Он помолчал, лениво ковыряя остывшую глазунью, и вздохнул; и тут началась другая история, и Голубев слушал ее с тем же интересом, потому что Белоконь не умел, да и не хотел кривить душой и что-то скрывать.
– Говоря пошловатым языком, есть у меня давняя связь, любовь, если хотите… Когда работал еще на сортоиспытательной станции, встретил одну молодую женщину. Девочка у нее была уже большая, от какого-то прощелыги. И женщина-то отличнейшая, умница, с такими, знаете, покорными, думающими глазами, и – обиженная, горестная какая-то…
Он вдруг замолчал, поднялся и отошел к окну, чтобы не смотреть на собеседника в эту минуту.
– Ч-черт знает что! – вдруг с гневом выругался он, выпрямившись у черного окна. – Почему это получается сплошь и рядом: на доброе сердце, на отзывчивость, обязательно какой-нибудь коршун налетит, вырвет самое дорогое с мясом, а после… После никакими лекарствами это не залечишь…
Через минуту он уже снова сидел за столом, только желваки ходили под тонкой, обгорелой кожей на скулах. Говорил с гневом:
– Ну, предложил ей замужество. Предложил, зная, что она всей душой согласна, давно ждала этого слова… И – что бы вы думали?
Белоконь взял вилку в кулак, словно бывалый фронтовой разведчик трофейную финку, и торчмя воткнул в стол.

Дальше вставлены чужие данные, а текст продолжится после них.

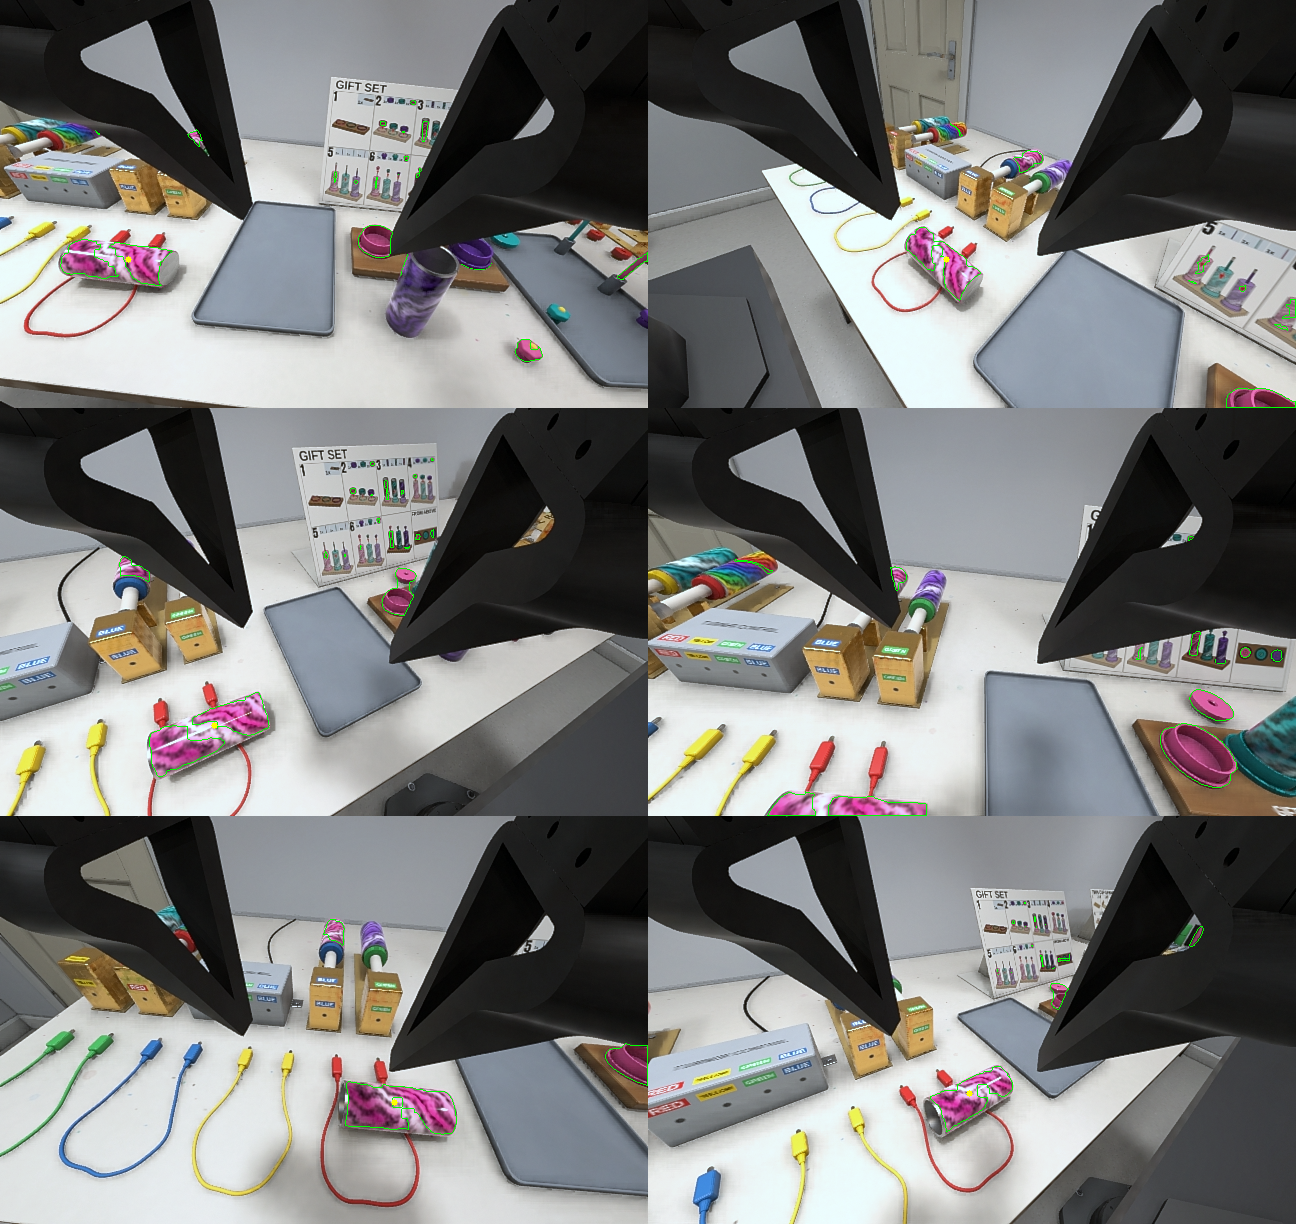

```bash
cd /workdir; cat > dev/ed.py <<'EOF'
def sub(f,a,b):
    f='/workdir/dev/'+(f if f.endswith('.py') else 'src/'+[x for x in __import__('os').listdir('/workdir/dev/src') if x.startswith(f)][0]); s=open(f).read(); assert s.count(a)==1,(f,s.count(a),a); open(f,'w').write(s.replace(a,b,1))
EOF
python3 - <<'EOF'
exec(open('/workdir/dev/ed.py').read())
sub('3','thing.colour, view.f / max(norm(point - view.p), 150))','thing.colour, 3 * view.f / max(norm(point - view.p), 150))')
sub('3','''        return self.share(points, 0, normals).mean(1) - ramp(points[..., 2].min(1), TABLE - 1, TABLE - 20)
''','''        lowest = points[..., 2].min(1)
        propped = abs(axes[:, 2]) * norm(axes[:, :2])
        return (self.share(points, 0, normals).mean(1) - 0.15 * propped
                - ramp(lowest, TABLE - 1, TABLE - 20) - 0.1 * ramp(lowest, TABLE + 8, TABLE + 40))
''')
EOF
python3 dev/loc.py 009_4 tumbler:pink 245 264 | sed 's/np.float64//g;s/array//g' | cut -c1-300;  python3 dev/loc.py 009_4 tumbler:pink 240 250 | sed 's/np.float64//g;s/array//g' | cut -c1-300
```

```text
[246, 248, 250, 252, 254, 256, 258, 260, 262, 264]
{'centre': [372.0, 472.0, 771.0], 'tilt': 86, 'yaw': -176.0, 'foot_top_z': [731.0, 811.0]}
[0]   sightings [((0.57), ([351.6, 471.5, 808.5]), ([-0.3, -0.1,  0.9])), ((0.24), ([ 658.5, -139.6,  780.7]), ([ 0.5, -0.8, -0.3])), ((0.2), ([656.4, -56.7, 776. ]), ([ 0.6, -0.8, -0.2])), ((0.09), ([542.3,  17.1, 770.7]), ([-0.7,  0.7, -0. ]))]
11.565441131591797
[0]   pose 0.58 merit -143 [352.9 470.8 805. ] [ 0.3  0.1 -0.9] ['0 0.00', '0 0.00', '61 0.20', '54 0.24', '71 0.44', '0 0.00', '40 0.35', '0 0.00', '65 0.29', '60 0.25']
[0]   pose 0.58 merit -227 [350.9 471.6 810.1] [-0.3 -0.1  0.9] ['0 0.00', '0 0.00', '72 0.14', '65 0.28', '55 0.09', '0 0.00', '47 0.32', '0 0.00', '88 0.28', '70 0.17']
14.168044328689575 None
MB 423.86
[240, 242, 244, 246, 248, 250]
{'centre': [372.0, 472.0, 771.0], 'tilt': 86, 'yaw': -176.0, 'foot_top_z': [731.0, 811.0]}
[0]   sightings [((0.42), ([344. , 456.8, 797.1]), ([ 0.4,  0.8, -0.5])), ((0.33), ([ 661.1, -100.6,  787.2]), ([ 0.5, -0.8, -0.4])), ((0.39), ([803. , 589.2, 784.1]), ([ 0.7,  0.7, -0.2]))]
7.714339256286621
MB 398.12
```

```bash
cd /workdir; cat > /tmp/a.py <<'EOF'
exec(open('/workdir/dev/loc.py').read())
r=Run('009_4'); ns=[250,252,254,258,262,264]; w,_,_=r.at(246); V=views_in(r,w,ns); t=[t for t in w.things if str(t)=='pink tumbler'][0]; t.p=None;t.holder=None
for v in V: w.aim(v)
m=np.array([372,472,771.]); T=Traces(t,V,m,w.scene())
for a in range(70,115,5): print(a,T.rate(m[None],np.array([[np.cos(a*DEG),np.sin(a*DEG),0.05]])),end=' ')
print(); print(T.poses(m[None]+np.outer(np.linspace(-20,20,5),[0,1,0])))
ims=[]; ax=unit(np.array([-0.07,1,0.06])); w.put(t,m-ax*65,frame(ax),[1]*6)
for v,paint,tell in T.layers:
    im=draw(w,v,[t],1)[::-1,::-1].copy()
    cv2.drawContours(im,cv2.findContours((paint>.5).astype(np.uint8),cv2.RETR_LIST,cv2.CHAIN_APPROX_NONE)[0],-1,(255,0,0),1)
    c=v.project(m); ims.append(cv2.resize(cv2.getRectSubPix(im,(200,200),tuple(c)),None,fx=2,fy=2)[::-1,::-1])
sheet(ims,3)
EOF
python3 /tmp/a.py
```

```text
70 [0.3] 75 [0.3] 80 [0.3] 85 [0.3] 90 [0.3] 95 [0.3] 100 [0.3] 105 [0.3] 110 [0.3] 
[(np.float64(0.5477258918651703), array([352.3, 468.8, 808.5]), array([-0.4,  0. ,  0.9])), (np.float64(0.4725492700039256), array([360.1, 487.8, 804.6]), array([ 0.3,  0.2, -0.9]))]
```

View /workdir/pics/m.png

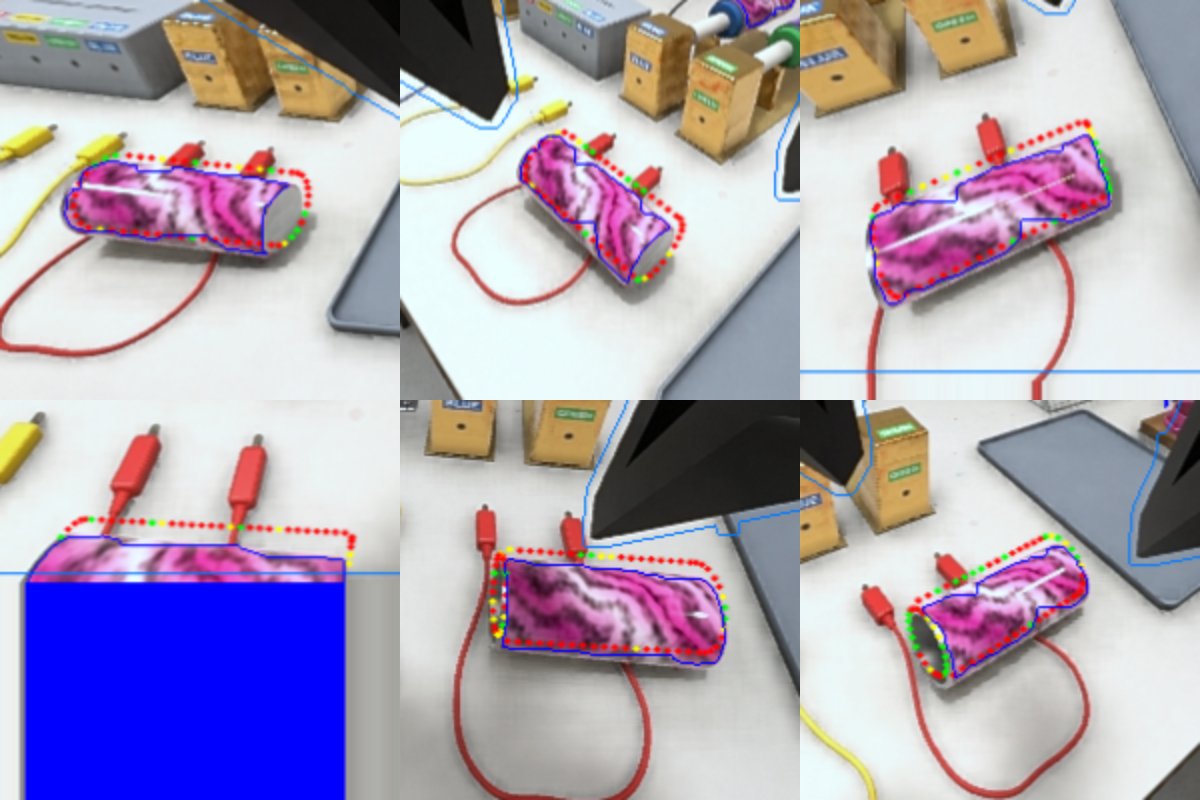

– Так вот – не решилась из-за дочки. Не захотела, как она говорит, травмировать ребенка, хотя в глазах-то у нее было такое отчаяние, что хуже этой травмы и придумать ничего нельзя. «Если можете, говорит, подождем немного, пока Людочка десятый класс кончит и определится. Тогда это для нее будет уже безразлично». Тогда, мол, она станет уже взрослой и извинит ее за этот поздний брак. Понимаете?
Он налил себе водки, выпил с чувством и поставил бутылку перед Голубевым:
– Наливайте сами… Так вот и получилось. Езжу иногда к ним, и Людочка заканчивает в этом году школу, и скрывать нам уже нечего, ночую иногда, а только чувствую, что и после, когда уйдет от нее дочь, вряд ли она поедет сюда со мною, потому что в этом ожидании перегорело что-то, притупилось… Теперь даже этот банальный вопрос – о переезде из города в глухой хуторок, о городской прописке, станет для нее проблемой…
Он глянул исподлобья большими, думающими глазами и договорил с угрюмым равнодушием:
– Понимаете, все должно совершаться в свое время. Это – как в растительной вегетации… Чуть завязалось зерно – полив нужен, уход, подкормка. Иначе оно усохнет, выродится, осыплется не вовремя, и только. Ничего нельзя откладывать на будущее, потому что будущее придет уж для других семян…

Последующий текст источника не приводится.